Er passierte das gelöschte Kaminfeuer und erreichte den Schreibtisch, als Yugis Schlaf sich wieder normalisierte. Atemu wurde langsamer, bis er auf Höhe des Fensters stehen blieb. Er blickte hinaus und seine Gesichtszüge versteinerten. Draußen auf der Fensterbank saß Krumbein. Und dieses Mal war er ganz bestimmt kein Gespinst seiner überbordenden Fantasie. Die gelben Katzenaugen leuchteten wie Suchscheinwerfer durch die Finsternis. Sie erfassten Teile des Raumes, während der Rest in tieferer Dunkelheit versank. 

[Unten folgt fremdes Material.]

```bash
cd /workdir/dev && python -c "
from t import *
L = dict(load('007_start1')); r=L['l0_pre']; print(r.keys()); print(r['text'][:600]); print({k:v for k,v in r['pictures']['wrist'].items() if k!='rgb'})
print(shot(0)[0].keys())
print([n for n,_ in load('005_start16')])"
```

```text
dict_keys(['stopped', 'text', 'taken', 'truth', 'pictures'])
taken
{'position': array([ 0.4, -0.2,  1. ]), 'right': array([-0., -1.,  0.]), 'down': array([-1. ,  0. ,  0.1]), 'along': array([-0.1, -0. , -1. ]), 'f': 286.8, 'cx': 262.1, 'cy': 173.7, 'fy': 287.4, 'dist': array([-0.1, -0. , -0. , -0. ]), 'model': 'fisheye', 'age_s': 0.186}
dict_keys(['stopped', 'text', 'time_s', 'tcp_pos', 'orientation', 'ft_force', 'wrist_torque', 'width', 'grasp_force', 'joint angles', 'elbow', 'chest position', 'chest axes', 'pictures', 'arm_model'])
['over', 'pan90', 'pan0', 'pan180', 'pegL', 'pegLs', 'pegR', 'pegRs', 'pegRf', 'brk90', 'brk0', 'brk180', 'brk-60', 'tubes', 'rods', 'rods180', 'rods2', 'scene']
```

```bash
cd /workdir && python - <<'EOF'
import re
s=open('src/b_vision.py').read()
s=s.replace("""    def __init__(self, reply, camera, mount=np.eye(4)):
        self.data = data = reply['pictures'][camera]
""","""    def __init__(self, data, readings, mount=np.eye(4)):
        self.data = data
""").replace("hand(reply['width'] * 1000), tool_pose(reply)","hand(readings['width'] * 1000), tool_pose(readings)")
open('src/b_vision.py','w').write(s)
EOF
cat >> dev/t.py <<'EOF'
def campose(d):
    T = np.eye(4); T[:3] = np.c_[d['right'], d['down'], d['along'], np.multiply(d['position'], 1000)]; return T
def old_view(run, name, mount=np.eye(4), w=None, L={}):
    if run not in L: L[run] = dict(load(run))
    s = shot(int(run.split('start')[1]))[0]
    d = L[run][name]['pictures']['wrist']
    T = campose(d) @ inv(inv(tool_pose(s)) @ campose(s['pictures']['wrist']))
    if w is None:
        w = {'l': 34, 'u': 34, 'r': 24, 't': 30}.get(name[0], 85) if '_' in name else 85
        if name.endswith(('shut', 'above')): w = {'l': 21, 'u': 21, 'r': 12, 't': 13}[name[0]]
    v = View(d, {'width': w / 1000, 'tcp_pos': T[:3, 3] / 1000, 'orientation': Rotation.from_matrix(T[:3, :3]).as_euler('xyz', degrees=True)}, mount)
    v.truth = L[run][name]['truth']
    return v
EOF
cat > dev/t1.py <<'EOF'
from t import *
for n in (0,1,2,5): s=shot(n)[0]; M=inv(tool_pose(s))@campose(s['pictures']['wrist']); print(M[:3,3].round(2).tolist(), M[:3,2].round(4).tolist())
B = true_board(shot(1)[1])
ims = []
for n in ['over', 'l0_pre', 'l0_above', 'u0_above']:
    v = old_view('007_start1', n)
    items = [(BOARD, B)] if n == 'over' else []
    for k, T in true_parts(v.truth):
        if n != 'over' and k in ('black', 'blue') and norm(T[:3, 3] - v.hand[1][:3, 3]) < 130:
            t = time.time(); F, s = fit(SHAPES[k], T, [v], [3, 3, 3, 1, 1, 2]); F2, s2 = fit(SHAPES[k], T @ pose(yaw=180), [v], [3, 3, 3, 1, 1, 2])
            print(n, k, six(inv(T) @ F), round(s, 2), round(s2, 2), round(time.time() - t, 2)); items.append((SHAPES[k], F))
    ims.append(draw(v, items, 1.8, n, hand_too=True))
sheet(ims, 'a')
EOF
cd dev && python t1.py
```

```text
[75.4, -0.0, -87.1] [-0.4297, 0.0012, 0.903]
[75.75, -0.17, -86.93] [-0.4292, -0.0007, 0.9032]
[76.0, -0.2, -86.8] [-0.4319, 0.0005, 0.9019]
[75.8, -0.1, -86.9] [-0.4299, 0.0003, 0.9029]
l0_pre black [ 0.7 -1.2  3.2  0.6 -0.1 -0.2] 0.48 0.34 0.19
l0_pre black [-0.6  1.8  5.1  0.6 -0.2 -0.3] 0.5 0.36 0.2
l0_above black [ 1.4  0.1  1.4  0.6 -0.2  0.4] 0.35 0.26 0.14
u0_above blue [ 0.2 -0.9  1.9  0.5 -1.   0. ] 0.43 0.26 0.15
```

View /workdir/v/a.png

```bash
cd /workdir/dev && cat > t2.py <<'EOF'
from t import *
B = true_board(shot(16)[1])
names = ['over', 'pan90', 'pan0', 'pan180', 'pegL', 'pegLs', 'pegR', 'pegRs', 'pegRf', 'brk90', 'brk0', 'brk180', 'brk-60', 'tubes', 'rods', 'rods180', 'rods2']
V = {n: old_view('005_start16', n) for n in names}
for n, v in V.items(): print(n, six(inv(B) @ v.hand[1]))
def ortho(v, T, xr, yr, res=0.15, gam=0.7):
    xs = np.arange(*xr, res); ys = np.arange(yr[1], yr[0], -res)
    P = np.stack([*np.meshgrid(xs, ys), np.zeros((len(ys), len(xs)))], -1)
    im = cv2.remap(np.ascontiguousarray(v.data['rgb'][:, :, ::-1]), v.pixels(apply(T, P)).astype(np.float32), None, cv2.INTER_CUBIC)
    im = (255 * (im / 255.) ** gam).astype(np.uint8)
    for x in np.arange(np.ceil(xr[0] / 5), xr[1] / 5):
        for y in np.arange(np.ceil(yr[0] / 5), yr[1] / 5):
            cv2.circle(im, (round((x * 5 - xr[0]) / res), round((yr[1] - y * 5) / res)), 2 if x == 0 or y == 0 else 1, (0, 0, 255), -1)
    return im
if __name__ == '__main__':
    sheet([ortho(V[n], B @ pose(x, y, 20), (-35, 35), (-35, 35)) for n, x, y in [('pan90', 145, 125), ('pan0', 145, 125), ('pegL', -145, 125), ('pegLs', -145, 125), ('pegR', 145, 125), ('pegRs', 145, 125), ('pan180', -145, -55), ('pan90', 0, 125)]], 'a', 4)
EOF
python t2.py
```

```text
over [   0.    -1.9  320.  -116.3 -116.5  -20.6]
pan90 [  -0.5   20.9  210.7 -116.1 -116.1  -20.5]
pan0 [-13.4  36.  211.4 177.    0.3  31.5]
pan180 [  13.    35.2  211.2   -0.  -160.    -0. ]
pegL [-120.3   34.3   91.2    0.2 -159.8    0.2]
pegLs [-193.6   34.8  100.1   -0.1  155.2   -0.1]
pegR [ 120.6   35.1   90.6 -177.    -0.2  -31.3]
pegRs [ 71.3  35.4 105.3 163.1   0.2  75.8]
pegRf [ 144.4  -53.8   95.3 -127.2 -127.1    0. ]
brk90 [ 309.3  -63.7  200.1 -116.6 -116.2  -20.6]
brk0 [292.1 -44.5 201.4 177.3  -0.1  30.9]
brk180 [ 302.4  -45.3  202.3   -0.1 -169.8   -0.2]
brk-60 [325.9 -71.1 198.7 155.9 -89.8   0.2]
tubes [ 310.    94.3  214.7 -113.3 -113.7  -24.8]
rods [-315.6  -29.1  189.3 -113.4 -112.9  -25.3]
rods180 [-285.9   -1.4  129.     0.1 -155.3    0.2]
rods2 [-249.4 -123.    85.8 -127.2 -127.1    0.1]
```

Atemu trat näher ans Fenster heran. Etwas in Krumbeins eigenartig eingedellten Gesicht zuckte. Sein Fell sträubte sich. Sein aufgebauschter Katzenschwanz schleuderte unheilverkündend wie ein Lasso. Er fauchte. Speichel tropfte ihm vom Kinn.  
 

Dann brach plötzlich – wie in der Nacht zuvor – gleißende Helligkeit die Nacht und durchströmte das Zimmer.

 

 
 

*

 

 

Yugi hatte einen eigenartigen Traum. 

Seltsame Wesen zogen sich hindurch. Unsichtbare Pferde galoppierte durch einen nächtlichen Himmel. Yugi konnte sie nicht direkt erkennen, aber er hörte den Trab ihrer Hufe auf zu fester Luft und sah heißen Dampf aus ihren Nüstern steigen und wie die Sterne, die den Himmel überspannten, sich wie unter Hitze verformten, wenn die Pferde vor ihnen erschienen. 

Während Yugi auf einer abfallenden, taufeuchten Hangwiese saß, zogen die Tiere ihre Runden. Ihr Auftritt wirkte einstudiert. Lange geübt. Anzu hatte ihm mal von einer Theateraufführung erzählt, in der Pferde tanzten. Er konnte sich nicht an den Namen erinnern. A…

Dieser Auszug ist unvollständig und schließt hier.